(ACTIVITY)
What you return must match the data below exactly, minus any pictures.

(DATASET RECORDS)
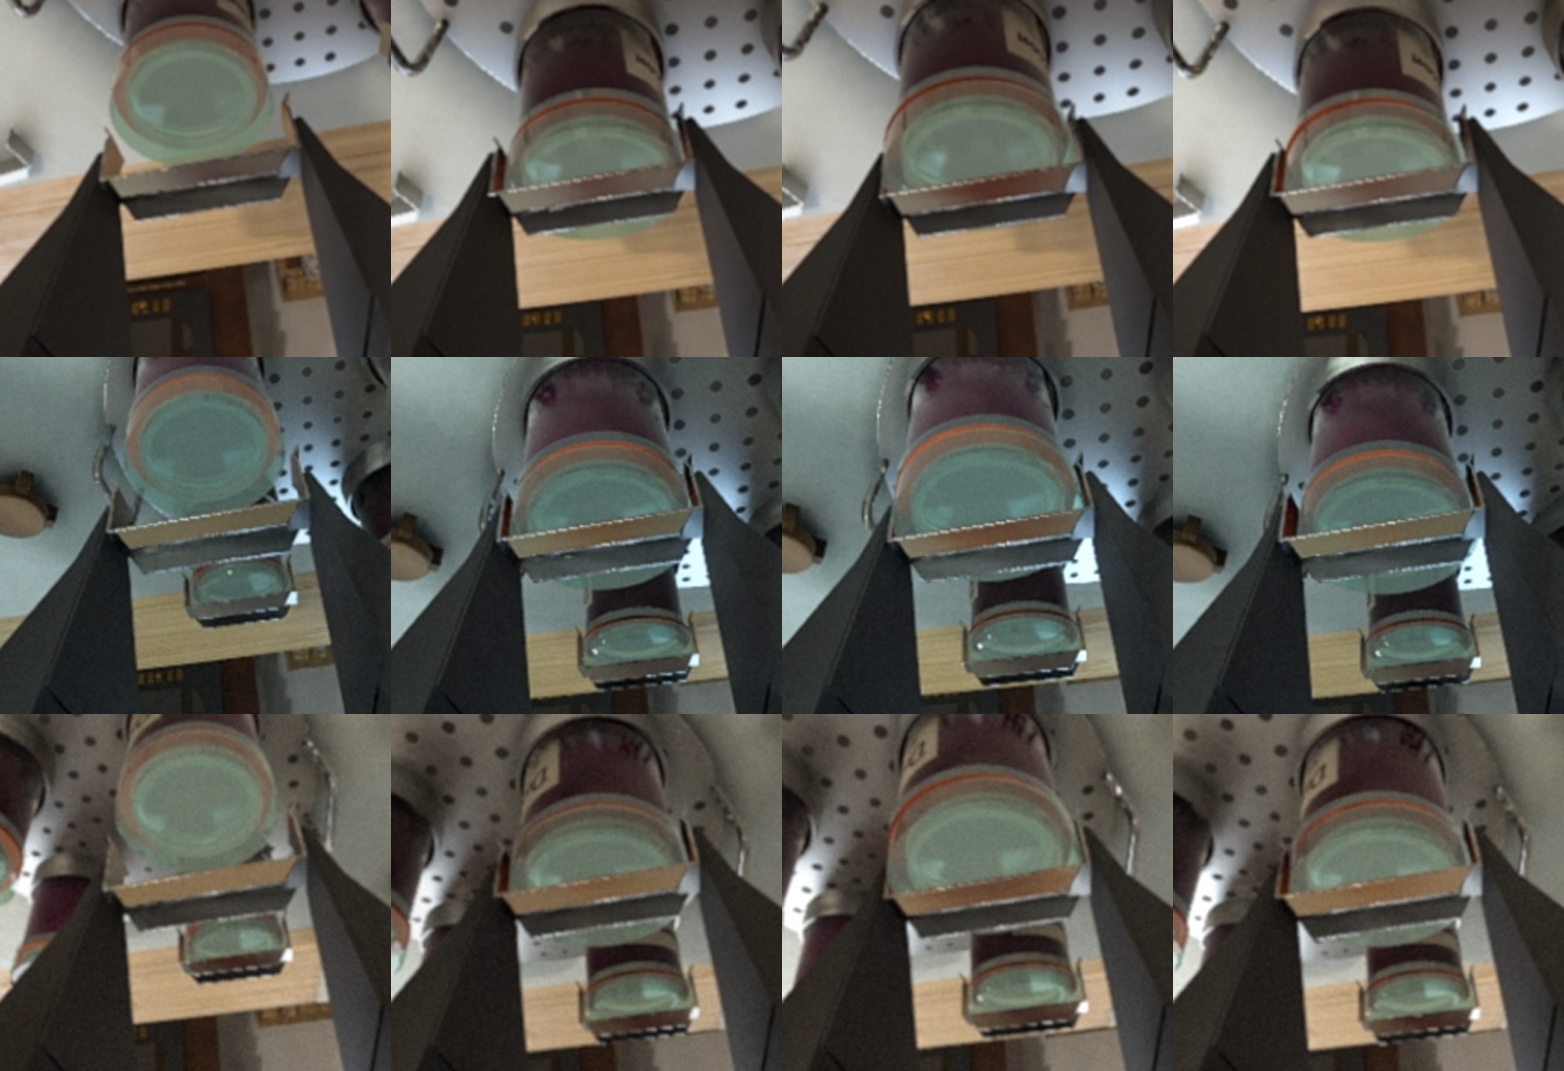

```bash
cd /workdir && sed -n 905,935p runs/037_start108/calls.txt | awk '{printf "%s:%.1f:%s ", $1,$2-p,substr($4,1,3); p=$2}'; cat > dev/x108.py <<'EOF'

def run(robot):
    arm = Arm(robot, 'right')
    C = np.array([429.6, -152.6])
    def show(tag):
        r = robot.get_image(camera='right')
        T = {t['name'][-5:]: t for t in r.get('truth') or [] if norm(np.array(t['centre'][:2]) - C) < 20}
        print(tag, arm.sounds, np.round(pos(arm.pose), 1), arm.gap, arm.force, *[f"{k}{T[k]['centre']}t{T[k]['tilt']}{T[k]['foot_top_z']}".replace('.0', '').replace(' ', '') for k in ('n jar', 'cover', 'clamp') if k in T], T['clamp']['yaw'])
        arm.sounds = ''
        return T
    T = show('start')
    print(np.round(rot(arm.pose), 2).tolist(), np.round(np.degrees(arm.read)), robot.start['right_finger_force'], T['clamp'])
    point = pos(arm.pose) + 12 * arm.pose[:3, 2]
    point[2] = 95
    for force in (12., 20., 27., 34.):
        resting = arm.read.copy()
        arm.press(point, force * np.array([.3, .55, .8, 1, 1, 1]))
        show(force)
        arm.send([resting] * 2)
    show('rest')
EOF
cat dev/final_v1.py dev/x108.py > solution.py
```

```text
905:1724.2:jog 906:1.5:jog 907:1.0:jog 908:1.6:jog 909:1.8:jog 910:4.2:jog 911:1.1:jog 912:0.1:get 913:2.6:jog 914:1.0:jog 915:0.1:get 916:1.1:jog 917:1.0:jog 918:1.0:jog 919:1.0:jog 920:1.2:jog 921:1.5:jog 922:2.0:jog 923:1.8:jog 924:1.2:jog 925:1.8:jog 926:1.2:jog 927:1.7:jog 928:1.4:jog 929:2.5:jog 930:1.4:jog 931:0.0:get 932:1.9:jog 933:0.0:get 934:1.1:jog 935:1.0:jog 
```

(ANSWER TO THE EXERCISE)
```bash
cd /workdir && sed -n 905,935p runs/037_start108/calls.txt | awk '{printf "%s:%.1f:%s ", $1,$2-p,substr($4,1,3); p=$2}'; cat > dev/x108.py <<'EOF'

def run(robot):
    arm = Arm(robot, 'right')
    C = np.array([429.6, -152.6])
    def show(tag):
        r = robot.get_image(camera='right')
        T = {t['name'][-5:]: t for t in r.get('truth') or [] if norm(np.array(t['centre'][:2]) - C) < 20}
        print(tag, arm.sounds, np.round(pos(arm.pose), 1), arm.gap, arm.force, *[f"{k}{T[k]['centre']}t{T[k]['tilt']}{T[k]['foot_top_z']}".replace('.0', '').replace(' ', '') for k in ('n jar', 'cover', 'clamp') if k in T], T['clamp']['yaw'])
        arm.sounds = ''
        return T
    T = show('start')
    print(np.round(rot(arm.pose), 2).tolist(), np.round(np.degrees(arm.read)), robot.start['right_finger_force'], T['clamp'])
    point = pos(arm.pose) + 12 * arm.pose[:3, 2]
    point[2] = 95
    for force in (12., 20., 27., 34.):
        resting = arm.read.copy()
        arm.press(point, force * np.array([.3, .55, .8, 1, 1, 1]))
        show(force)
        arm.send([resting] * 2)
    show('rest')
EOF
cat dev/final_v1.py dev/x108.py > solution.py
```

```text
905:1724.2:jog 906:1.5:jog 907:1.0:jog 908:1.6:jog 909:1.8:jog 910:4.2:jog 911:1.1:jog 912:0.1:get 913:2.6:jog 914:1.0:jog 915:0.1:get 916:1.1:jog 917:1.0:jog 918:1.0:jog 919:1.0:jog 920:1.2:jog 921:1.5:jog 922:2.0:jog 923:1.8:jog 924:1.2:jog 925:1.8:jog 926:1.2:jog 927:1.7:jog 928:1.4:jog 929:2.5:jog 930:1.4:jog 931:0.0:get 932:1.9:jog 933:0.0:get 934:1.1:jog 935:1.0:jog 
```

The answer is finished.